Only 24% of owners in the recent Small Business and Technology Survey from the National Federation of Independent Business said they are using AI, including ChatGPT, Canva and Copilot, in some capacity.

Notably, 98% of those using it said AI has so far not impacted the number of employees at their firms.

At his trial litigation firm of 50 attorneys, Schwegmann said AI is resolving work in days that would sometimes take weeks, and said the technology isn’t replacing workers at the firm.

It has freed up associate lawyers from doing “grunt work,” he said, and also means more senior-level partners have the time to mentor younger attorneys because everyone has more time.

The NFIB survey found AI use varied based on the size of the small business. For firms with employees in the single digits, uptake was at 21%. At firms with fifty or more workers, AI implementation was at nearly half of all respondents.
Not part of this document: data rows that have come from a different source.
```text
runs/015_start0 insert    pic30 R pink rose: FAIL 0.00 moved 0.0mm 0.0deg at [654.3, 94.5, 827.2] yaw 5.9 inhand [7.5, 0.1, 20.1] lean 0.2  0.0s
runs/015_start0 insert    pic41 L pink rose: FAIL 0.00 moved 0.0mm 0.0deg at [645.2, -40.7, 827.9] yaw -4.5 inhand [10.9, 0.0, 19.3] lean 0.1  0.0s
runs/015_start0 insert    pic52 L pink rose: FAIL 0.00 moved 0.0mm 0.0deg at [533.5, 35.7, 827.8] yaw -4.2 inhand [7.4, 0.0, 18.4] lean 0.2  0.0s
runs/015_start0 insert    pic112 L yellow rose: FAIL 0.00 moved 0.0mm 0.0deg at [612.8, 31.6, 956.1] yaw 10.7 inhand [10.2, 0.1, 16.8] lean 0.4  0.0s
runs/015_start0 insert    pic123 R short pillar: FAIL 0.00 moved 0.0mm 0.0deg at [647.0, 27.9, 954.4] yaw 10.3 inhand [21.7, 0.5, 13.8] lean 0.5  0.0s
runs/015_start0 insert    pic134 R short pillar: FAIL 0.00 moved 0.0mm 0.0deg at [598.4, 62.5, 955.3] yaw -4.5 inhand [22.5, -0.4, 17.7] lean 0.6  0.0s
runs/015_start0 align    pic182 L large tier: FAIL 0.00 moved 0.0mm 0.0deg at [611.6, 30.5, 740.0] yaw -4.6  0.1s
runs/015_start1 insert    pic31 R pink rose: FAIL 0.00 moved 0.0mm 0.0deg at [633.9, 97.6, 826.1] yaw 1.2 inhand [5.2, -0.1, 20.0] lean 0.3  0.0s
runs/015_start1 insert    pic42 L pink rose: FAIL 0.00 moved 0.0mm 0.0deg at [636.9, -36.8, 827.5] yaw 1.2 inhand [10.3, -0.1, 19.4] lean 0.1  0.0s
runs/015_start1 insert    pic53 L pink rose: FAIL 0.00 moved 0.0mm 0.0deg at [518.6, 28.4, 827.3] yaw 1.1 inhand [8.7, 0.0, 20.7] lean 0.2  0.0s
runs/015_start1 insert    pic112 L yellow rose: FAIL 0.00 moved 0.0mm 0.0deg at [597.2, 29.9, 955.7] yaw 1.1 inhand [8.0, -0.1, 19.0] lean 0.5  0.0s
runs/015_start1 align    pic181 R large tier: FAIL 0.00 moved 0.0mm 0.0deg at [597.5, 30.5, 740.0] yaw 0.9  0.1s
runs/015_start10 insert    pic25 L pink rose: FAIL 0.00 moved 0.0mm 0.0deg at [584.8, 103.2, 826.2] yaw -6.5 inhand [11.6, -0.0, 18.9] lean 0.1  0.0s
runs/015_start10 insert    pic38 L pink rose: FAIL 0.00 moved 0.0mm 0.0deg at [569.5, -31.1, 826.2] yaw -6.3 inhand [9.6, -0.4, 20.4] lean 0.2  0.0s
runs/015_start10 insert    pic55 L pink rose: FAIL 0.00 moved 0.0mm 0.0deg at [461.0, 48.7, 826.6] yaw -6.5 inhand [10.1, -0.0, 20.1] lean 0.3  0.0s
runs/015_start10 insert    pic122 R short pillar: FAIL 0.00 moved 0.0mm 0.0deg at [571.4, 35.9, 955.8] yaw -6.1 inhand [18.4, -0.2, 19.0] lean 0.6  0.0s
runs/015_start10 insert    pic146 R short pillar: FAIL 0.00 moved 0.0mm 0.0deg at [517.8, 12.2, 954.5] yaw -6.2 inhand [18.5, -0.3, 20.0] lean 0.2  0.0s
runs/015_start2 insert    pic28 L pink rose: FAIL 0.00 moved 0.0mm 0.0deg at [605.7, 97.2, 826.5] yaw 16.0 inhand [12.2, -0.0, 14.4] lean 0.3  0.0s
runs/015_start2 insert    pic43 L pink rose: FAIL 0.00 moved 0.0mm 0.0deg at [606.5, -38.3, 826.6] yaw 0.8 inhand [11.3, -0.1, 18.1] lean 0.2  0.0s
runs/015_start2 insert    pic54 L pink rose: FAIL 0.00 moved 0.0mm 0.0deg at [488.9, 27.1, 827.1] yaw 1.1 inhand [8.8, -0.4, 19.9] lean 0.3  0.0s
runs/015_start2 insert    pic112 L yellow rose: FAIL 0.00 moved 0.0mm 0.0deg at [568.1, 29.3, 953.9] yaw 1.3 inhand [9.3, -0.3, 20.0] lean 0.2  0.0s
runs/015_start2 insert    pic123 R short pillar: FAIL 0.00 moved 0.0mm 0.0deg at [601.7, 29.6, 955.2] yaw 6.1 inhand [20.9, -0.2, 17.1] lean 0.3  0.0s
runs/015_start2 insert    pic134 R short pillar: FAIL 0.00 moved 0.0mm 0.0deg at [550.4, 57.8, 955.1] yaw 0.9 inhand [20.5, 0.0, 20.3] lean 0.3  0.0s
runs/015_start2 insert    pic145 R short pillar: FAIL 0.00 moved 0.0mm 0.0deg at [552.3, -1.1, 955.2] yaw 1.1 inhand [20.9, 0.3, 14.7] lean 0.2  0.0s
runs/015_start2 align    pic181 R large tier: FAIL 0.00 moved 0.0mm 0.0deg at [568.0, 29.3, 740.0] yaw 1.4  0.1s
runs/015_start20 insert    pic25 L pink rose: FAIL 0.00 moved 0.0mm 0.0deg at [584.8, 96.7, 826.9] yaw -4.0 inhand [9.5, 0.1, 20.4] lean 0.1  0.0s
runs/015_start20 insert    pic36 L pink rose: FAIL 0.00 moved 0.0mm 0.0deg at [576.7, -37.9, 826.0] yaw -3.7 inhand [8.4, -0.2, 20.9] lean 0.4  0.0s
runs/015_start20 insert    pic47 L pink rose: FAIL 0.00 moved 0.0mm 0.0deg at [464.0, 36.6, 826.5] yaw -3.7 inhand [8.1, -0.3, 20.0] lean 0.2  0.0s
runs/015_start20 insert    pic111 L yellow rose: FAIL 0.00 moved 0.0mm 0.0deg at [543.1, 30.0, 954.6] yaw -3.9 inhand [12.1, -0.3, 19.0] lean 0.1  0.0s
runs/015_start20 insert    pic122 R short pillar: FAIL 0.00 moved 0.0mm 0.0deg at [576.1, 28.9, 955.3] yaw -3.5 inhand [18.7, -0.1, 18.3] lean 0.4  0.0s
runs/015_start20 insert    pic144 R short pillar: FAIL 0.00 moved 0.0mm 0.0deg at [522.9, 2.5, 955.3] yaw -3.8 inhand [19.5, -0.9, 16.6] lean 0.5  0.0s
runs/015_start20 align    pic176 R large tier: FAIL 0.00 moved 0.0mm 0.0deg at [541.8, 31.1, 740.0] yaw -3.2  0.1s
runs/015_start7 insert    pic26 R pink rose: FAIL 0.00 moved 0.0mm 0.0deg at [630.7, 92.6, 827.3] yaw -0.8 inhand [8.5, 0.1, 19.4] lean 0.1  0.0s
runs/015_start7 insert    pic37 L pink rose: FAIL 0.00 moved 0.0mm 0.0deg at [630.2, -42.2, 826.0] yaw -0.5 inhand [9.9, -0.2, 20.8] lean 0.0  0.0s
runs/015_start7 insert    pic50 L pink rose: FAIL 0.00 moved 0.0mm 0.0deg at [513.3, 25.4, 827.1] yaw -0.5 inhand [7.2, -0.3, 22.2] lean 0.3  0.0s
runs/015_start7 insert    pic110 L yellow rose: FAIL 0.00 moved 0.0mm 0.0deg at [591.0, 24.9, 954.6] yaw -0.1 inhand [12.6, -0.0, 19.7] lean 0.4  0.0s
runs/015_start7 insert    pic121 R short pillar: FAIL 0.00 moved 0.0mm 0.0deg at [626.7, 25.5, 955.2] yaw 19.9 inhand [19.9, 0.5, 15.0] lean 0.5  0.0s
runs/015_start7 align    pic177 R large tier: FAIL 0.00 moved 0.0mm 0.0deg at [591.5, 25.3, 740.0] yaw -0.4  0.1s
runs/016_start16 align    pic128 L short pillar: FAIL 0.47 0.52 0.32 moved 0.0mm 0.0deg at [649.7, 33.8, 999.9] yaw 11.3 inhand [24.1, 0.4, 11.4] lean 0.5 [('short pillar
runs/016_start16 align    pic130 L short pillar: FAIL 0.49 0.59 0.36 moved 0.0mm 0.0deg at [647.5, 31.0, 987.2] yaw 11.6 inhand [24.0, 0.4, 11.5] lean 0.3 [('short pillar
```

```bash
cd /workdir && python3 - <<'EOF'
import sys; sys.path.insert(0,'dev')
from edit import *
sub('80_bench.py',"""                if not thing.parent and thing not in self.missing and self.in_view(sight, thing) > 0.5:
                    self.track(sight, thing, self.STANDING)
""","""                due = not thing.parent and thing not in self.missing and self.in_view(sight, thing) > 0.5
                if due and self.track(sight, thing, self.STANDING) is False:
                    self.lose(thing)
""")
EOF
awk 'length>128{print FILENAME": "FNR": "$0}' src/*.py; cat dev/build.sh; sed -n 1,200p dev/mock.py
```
“The data show clearly that uptake for the smallest businesses lags substantially behind their larger competitors. … With a little attention from all the relevant stakeholders, a more equal playing field is possible,” the NFIB report said.

For future AI use, 63% of all small employers surveyed said the utilization of the technology in their industry in the next five years will be important to some degree; 12% said it will be extremely important and 15% said it will not be important at all.

Some of the most common uses in the survey were for communications, marketing and advertising, predictive analysis and customer service.

“We still have the need for the independent legal judgment of our associate lawyers and our partners — it hasn’t replaced them, it just augments their thinking,” Schwegmann said. “It makes them more creative and frees their time to do what lawyers do best, which is strategic thought and creative problem solving.”

The NFIB data echoes a recent survey from Reimagine Main Street, a project of Public Private Strategies Institute in partnership with PayPal.

Reimagine surveyed nearly 1,000 small businesses with annual revenue between $25,000 and $50,000 and also found that a quarter had already started integrating AI into daily workflows.

Schwegmann said at his firm, AI is helping to even the playing field.

“One of the things Harvey lets us do is review, understand and incorporate and respond much faster than we would prior to the use of these kinds of AI tools,” he said. “No longer does a party have an advantage because they can paper you to death.”